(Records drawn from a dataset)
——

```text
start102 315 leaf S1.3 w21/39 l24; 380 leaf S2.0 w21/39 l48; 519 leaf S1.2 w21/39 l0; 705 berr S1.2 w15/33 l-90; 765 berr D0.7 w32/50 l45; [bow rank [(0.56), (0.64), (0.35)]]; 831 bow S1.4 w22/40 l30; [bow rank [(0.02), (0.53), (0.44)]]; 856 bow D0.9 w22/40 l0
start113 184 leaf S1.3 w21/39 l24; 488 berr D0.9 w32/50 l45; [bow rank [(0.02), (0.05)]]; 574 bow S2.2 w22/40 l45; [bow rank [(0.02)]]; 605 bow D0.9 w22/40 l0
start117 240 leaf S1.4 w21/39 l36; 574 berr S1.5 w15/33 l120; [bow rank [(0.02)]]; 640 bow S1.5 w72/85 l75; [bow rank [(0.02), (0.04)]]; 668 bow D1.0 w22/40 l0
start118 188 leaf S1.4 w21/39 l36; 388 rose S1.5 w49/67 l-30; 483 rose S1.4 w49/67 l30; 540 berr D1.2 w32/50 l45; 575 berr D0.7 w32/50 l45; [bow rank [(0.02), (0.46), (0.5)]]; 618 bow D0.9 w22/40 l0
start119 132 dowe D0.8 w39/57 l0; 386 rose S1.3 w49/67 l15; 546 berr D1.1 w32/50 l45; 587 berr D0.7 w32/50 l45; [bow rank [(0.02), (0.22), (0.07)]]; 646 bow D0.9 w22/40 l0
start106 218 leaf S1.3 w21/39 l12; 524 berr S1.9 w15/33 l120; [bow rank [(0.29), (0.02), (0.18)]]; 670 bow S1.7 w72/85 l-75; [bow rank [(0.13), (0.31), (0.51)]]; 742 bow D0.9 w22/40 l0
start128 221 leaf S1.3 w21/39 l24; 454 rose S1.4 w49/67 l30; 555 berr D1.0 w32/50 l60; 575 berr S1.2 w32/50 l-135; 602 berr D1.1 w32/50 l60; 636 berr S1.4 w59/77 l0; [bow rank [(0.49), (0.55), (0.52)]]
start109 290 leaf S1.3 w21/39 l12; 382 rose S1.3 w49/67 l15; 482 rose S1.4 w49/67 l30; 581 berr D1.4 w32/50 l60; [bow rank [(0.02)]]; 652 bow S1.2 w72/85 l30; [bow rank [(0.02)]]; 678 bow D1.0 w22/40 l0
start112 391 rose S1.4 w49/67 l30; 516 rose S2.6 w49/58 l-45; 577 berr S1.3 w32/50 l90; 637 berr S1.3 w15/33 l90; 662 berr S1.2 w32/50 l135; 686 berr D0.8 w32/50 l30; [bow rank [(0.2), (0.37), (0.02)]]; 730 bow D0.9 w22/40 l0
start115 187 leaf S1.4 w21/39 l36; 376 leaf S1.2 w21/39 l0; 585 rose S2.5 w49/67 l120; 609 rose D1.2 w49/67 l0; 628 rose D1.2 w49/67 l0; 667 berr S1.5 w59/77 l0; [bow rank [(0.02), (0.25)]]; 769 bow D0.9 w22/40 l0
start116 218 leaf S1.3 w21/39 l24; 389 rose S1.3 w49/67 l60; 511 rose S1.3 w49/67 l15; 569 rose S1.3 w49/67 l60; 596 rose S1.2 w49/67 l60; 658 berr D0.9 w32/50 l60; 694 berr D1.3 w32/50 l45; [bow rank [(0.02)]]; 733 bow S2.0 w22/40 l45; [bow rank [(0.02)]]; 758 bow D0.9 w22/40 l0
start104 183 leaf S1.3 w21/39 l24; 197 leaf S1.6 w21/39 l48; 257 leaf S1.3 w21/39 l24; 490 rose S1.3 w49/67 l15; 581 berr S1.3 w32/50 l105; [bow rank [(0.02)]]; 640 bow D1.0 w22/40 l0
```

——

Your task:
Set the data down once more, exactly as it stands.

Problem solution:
```text
start102 315 leaf S1.3 w21/39 l24; 380 leaf S2.0 w21/39 l48; 519 leaf S1.2 w21/39 l0; 705 berr S1.2 w15/33 l-90; 765 berr D0.7 w32/50 l45; [bow rank [(0.56), (0.64), (0.35)]]; 831 bow S1.4 w22/40 l30; [bow rank [(0.02), (0.53), (0.44)]]; 856 bow D0.9 w22/40 l0
start113 184 leaf S1.3 w21/39 l24; 488 berr D0.9 w32/50 l45; [bow rank [(0.02), (0.05)]]; 574 bow S2.2 w22/40 l45; [bow rank [(0.02)]]; 605 bow D0.9 w22/40 l0
start117 240 leaf S1.4 w21/39 l36; 574 berr S1.5 w15/33 l120; [bow rank [(0.02)]]; 640 bow S1.5 w72/85 l75; [bow rank [(0.02), (0.04)]]; 668 bow D1.0 w22/40 l0
start118 188 leaf S1.4 w21/39 l36; 388 rose S1.5 w49/67 l-30; 483 rose S1.4 w49/67 l30; 540 berr D1.2 w32/50 l45; 575 berr D0.7 w32/50 l45; [bow rank [(0.02), (0.46), (0.5)]]; 618 bow D0.9 w22/40 l0
start119 132 dowe D0.8 w39/57 l0; 386 rose S1.3 w49/67 l15; 546 berr D1.1 w32/50 l45; 587 berr D0.7 w32/50 l45; [bow rank [(0.02), (0.22), (0.07)]]; 646 bow D0.9 w22/40 l0
start106 218 leaf S1.3 w21/39 l12; 524 berr S1.9 w15/33 l120; [bow rank [(0.29), (0.02), (0.18)]]; 670 bow S1.7 w72/85 l-75; [bow rank [(0.13), (0.31), (0.51)]]; 742 bow D0.9 w22/40 l0
start128 221 leaf S1.3 w21/39 l24; 454 rose S1.4 w49/67 l30; 555 berr D1.0 w32/50 l60; 575 berr S1.2 w32/50 l-135; 602 berr D1.1 w32/50 l60; 636 berr S1.4 w59/77 l0; [bow rank [(0.49), (0.55), (0.52)]]
start109 290 leaf S1.3 w21/39 l12; 382 rose S1.3 w49/67 l15; 482 rose S1.4 w49/67 l30; 581 berr D1.4 w32/50 l60; [bow rank [(0.02)]]; 652 bow S1.2 w72/85 l30; [bow rank [(0.02)]]; 678 bow D1.0 w22/40 l0
start112 391 rose S1.4 w49/67 l30; 516 rose S2.6 w49/58 l-45; 577 berr S1.3 w32/50 l90; 637 berr S1.3 w15/33 l90; 662 berr S1.2 w32/50 l135; 686 berr D0.8 w32/50 l30; [bow rank [(0.2), (0.37), (0.02)]]; 730 bow D0.9 w22/40 l0
start115 187 leaf S1.4 w21/39 l36; 376 leaf S1.2 w21/39 l0; 585 rose S2.5 w49/67 l120; 609 rose D1.2 w49/67 l0; 628 rose D1.2 w49/67 l0; 667 berr S1.5 w59/77 l0; [bow rank [(0.02), (0.25)]]; 769 bow D0.9 w22/40 l0
start116 218 leaf S1.3 w21/39 l24; 389 rose S1.3 w49/67 l60; 511 rose S1.3 w49/67 l15; 569 rose S1.3 w49/67 l60; 596 rose S1.2 w49/67 l60; 658 berr D0.9 w32/50 l60; 694 berr D1.3 w32/50 l45; [bow rank [(0.02)]]; 733 bow S2.0 w22/40 l45; [bow rank [(0.02)]]; 758 bow D0.9 w22/40 l0
start104 183 leaf S1.3 w21/39 l24; 197 leaf S1.6 w21/39 l48; 257 leaf S1.3 w21/39 l24; 490 rose S1.3 w49/67 l15; 581 berr S1.3 w32/50 l105; [bow rank [(0.02)]]; 640 bow D1.0 w22/40 l0
```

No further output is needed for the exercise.